[MinusLogLik,Grad,Hess,V] = diffloglik(M,Inp,Range,PList,...)
M [ model ] - Model object whose likelihood function will be differentiated.
Inp [ cell | struct ] - Input data from which measurement variables will be taken.
Range [ numeric ] - Date range on which the likelihood function will be evaluated.
PList [ cellstr ] - List of model parameters with respect to which the likelihood function will be differentiated.

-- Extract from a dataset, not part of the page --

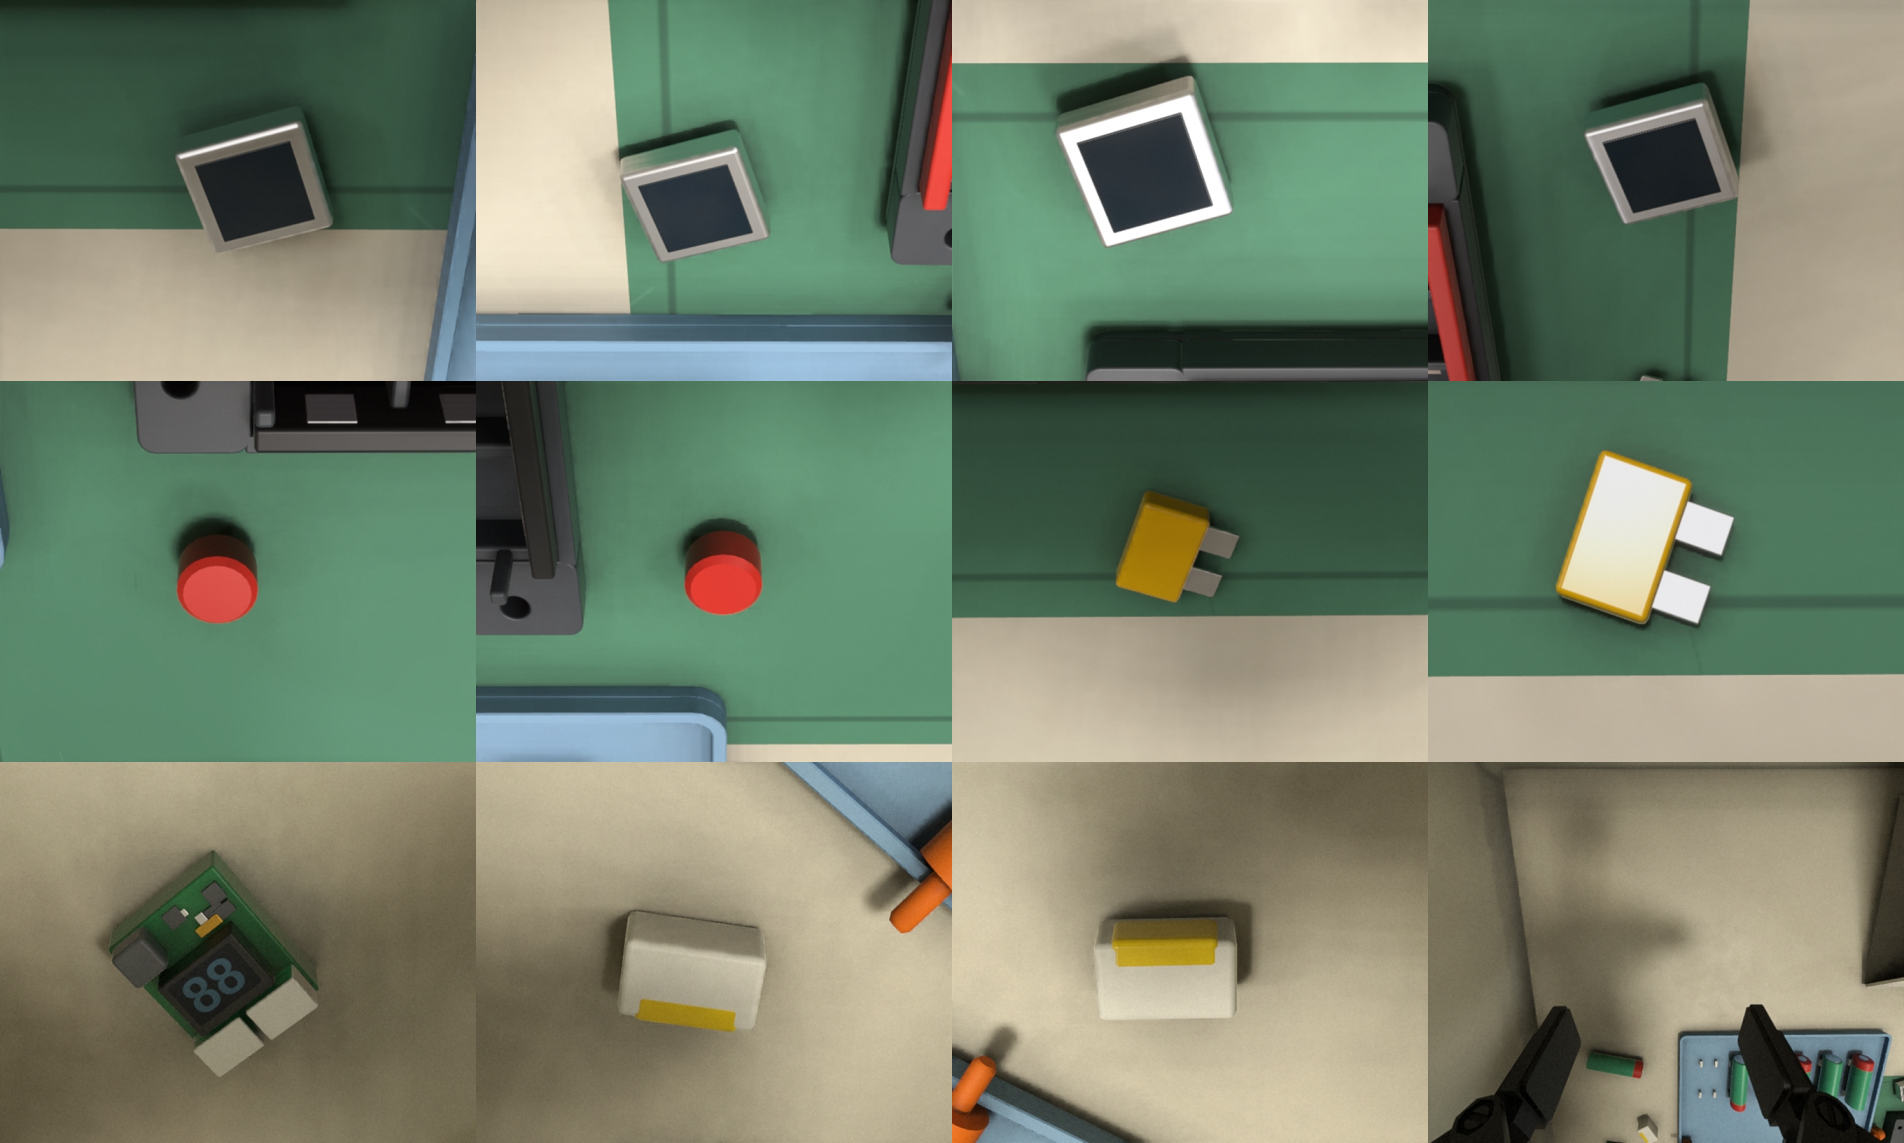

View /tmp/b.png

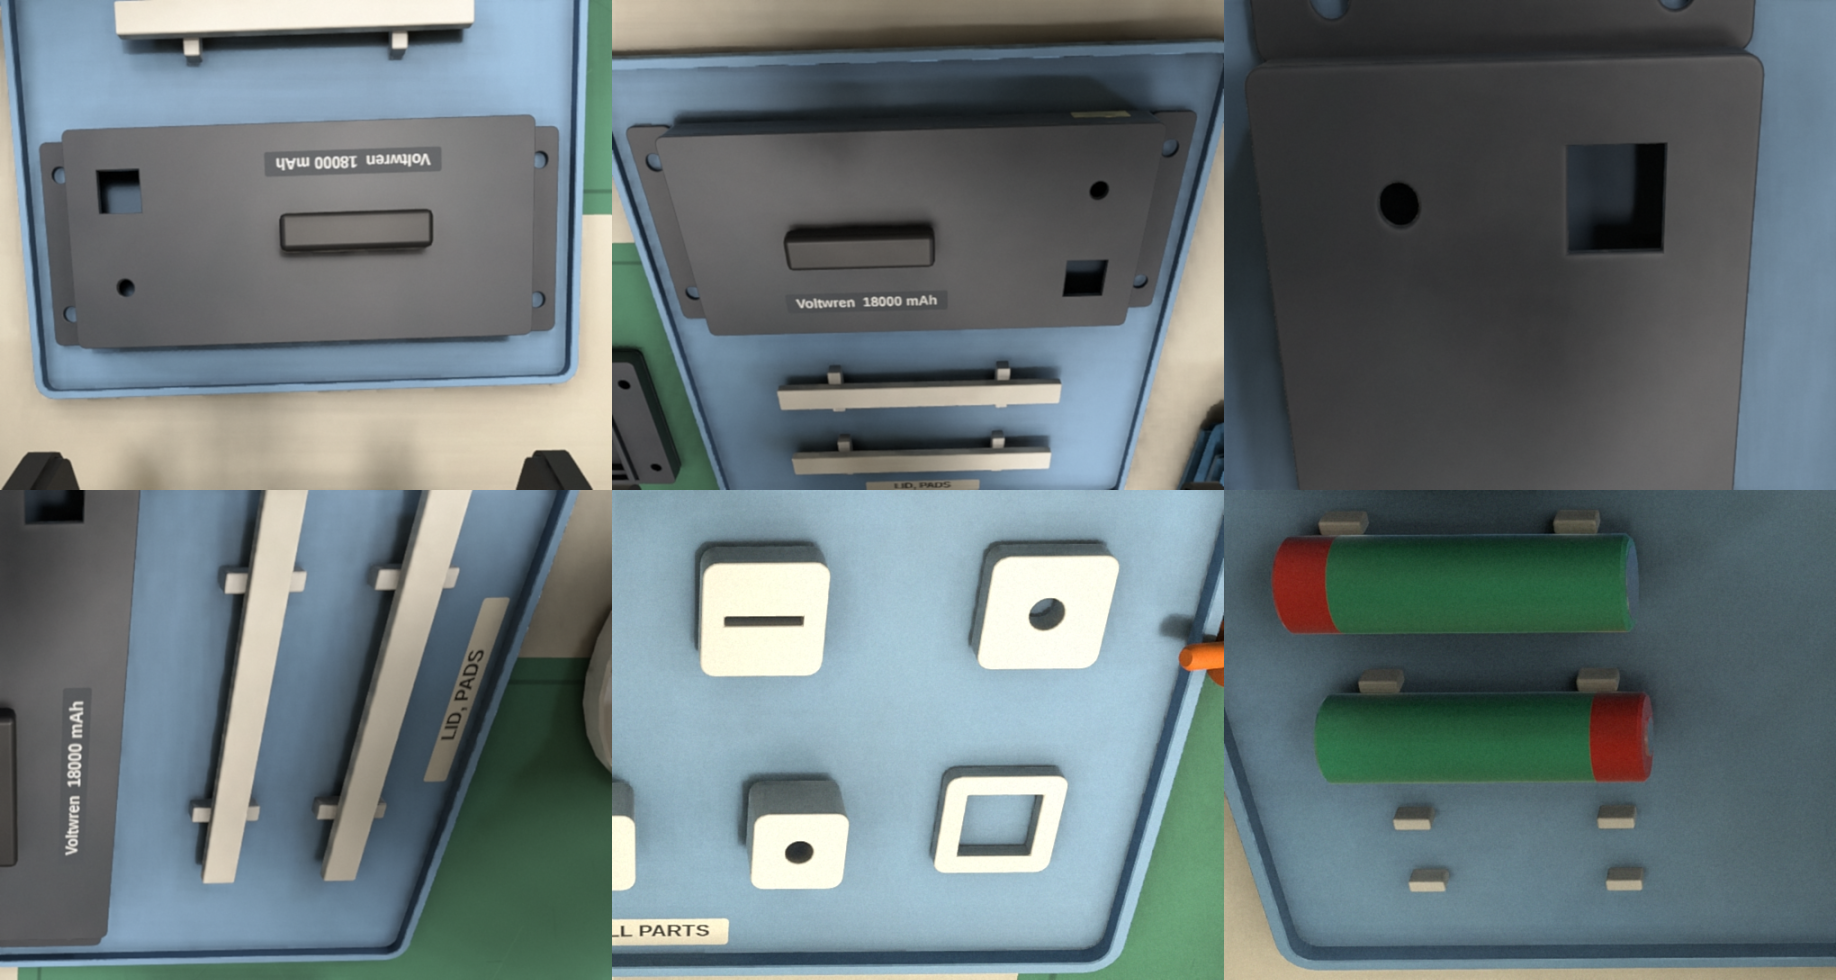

MinusLogLik [ numeric ] - Value of minus the likelihood function at the input data.
Grad [ numeric ] - Gradient (or score) vector.
Hess [ numeric ] - Hessian (or information) matrix.
V [ numeric ] - Estimated variance scale factor if the 'relative=' options is true; otherwise v is 1.
'chkSstate=' [ true | false | cell ] - Check steady state in each iteration; works only in non-linear models.
'refresh=' [ true | false ] - Refresh dynamic links for each change in a parameter.
'solve=' [ true | false | cellstr ] - Re-compute solution for each parameter change; you can specify a cell array with options for the solve function.
'sstate=' [ true | false | cell ] - Re-compute steady state in each differentiation step; if the model is non-linear, you can pass in a cell array with options used in the sstate function.
See help on model/filter for other options available.